To further investigate whether neural differences were due to intuitiveness rather than content of the judgment, we performed the additional analyses D–G (Figure 6 and Supplementary Figures S1 and Supplementary Data). When we controlled for content, these analyses showed considerable overlap for intuitiveness. In contrast, when we controlled for intuitiveness, only little—if any—overlap was found for content. Our results thus speak against the influential interpretation of previous neuroimaging studies as supporting a general association between deontological judgment and automatic processing, and between utilitarian judgment and controlled processing.
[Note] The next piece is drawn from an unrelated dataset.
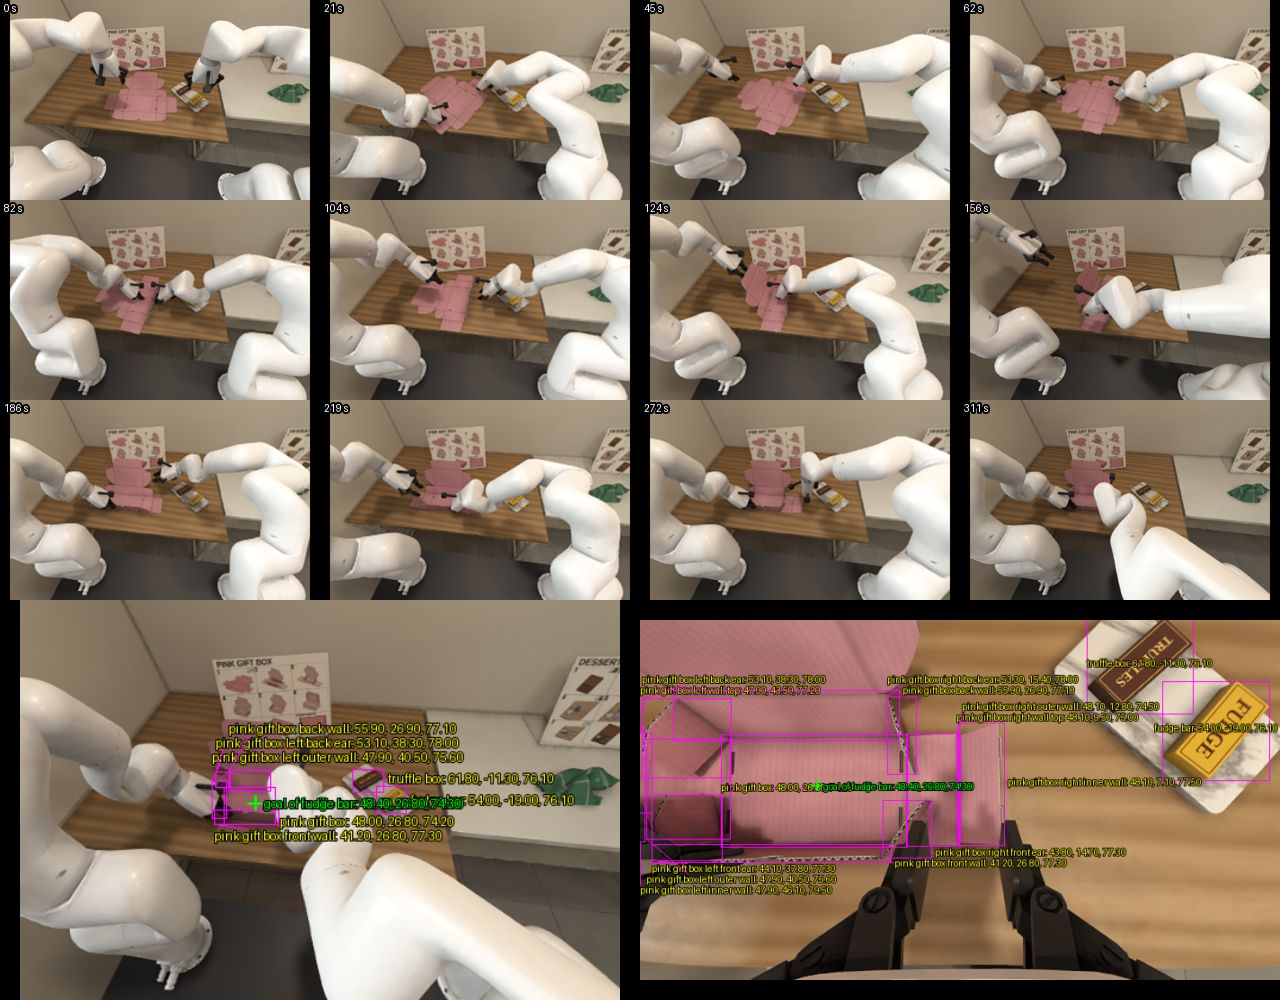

Importantly, similar results were obtained even when we considered only the contrast between utilitarian and deontological judgments in DI dilemmas (Figure 6), a category of dilemmas that strongly overlaps with that used in previous studies. In contrast to the results reported by Greene et al. (2004), we found that utilitarian judgments in such dilemmas were associated with activation in the right mid insula, lateral OFC, right VLPFC, rACC, right SII and left superior temporal lobe (Figure 6). Furthermore, region-of interest analyses of the previously reported locations in the DLPFC and parietal lobe (Greene et al., 2004) revealed no significant result. This divergence from previously reported findings is not entirely unexpected given that we used only a selection of previously used dilemmas that were controlled for intuitiveness and content (Supplementary Data), and given that behavioural studies of ‘personal’ dilemmas that used better controlled stimuli (Greene et al., 2008; Moore et al., 2008) failed to fully replicate the behavioral findings reported in Greene et al., 2001, 2004. In addition, our analyses show that the neural differences observed between utilitarian and deontological judgments in DI dilemmas were almost entirely due to differences in intuitiveness rather than content, in line with our hypothesis. Our findings thus suggest that even in the context of the extreme moral dilemmas previously studied, the neural activations associated with utilitarian judgments might be due to their counter-intuitiveness, not their content.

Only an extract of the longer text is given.